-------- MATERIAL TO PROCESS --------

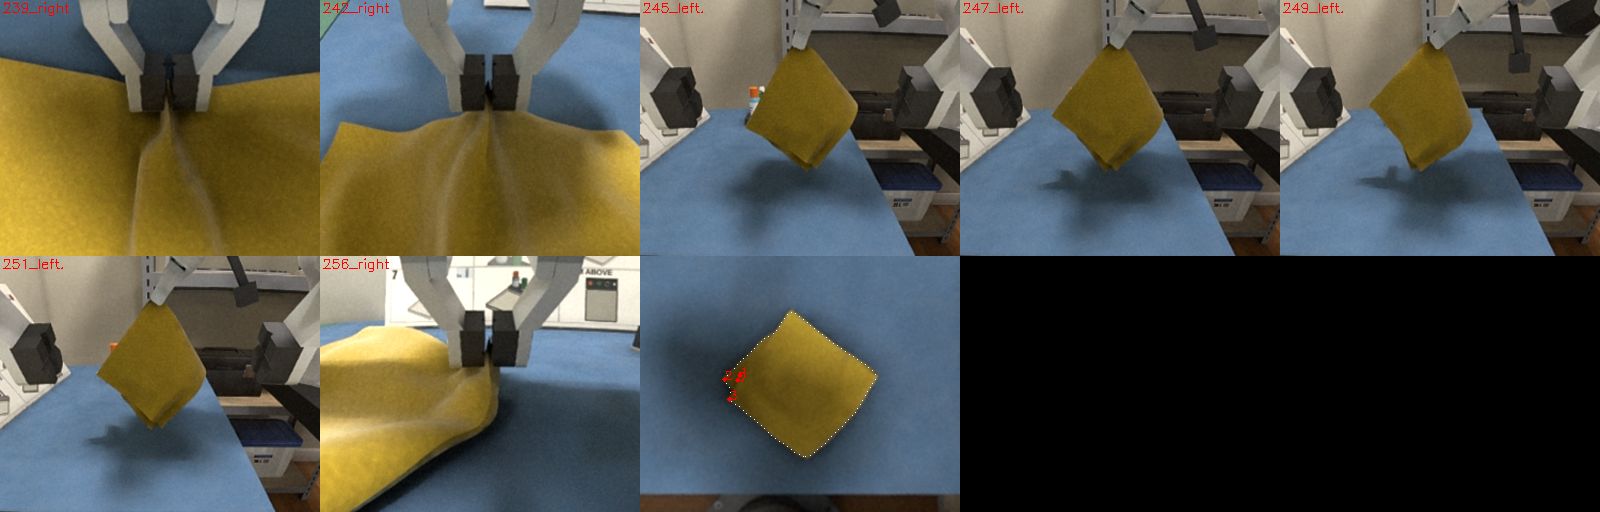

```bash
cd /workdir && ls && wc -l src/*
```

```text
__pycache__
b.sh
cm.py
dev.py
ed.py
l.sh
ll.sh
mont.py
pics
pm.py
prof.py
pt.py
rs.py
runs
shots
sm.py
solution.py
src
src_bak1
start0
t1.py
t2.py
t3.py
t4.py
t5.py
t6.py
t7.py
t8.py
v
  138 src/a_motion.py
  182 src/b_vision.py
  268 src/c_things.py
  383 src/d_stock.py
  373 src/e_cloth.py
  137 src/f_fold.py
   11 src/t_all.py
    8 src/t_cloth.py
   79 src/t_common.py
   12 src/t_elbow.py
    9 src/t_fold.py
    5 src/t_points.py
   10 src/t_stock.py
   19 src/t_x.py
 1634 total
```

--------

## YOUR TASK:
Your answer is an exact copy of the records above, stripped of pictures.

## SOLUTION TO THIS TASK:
```bash
cd /workdir && ls && wc -l src/*
```

```text
__pycache__
b.sh
cm.py
dev.py
ed.py
l.sh
ll.sh
mont.py
pics
pm.py
prof.py
pt.py
rs.py
runs
shots
sm.py
solution.py
src
src_bak1
start0
t1.py
t2.py
t3.py
t4.py
t5.py
t6.py
t7.py
t8.py
v
  138 src/a_motion.py
  182 src/b_vision.py
  268 src/c_things.py
  383 src/d_stock.py
  373 src/e_cloth.py
  137 src/f_fold.py
   11 src/t_all.py
    8 src/t_cloth.py
   79 src/t_common.py
   12 src/t_elbow.py
    9 src/t_fold.py
    5 src/t_points.py
   10 src/t_stock.py
   19 src/t_x.py
 1634 total
```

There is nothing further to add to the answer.